The after-effects of Gabrielle are going to hurt for a while because they impact the nation’s primary growing and food-producing regions. Even those who got off lightly in the actual storm will feel its lingering impact. It will be hard for the population to avoid the inflationary impact of the reduced fresh produce, and the stimulatory effect of the rebuild. Furthermore, as we move into repair mode, we (and the Government) need to be thinking of not just clean-up, but risk management.

We’re living in a time when climate change presents a real and present risk, and these extreme events are becoming ever more likely. How can we rebuild our infrastructure so our cell towers and electricity supply aren’t brought down in one fell swoop? How can we reduce the flood risk present in multiple regions? How can we best secure a road network that will stay open for supplies and aid?

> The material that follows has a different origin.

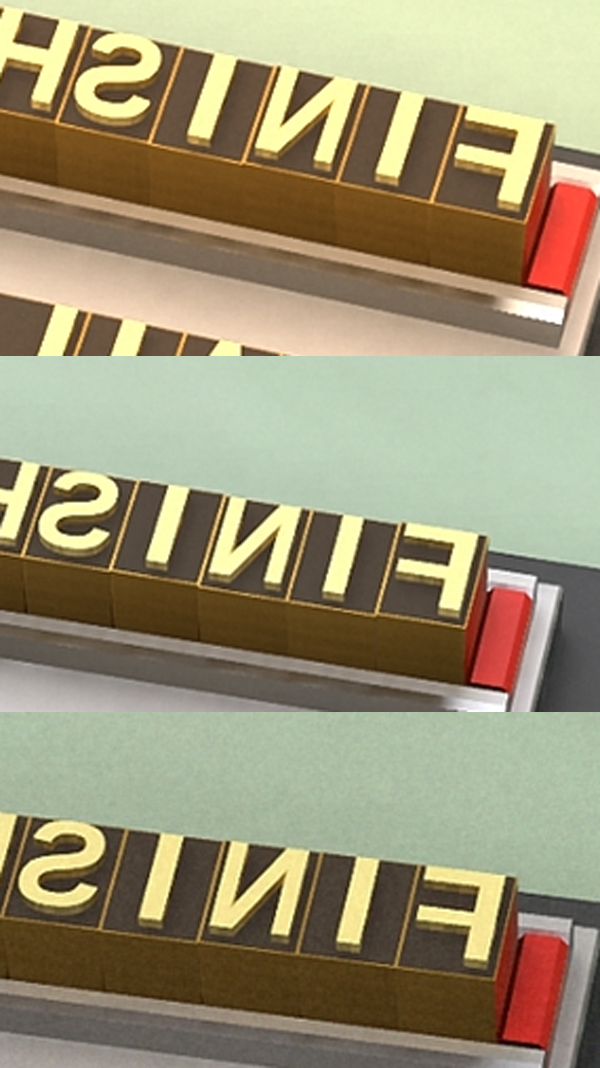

We need to think about the future. We need to push both local and national governments to think for the future. It’s hard to go beyond what’s happening right now when it’s still unfolding and everything feels so raw, but this initial impact is just the beginning of dealing with an event of this magnitude. In the months and even years to come, we will see the social and economic impact of Cyclone Gabrielle — much as we did with Bola.

Hopefully, a robust announcement is forthcoming. The sooner, the better.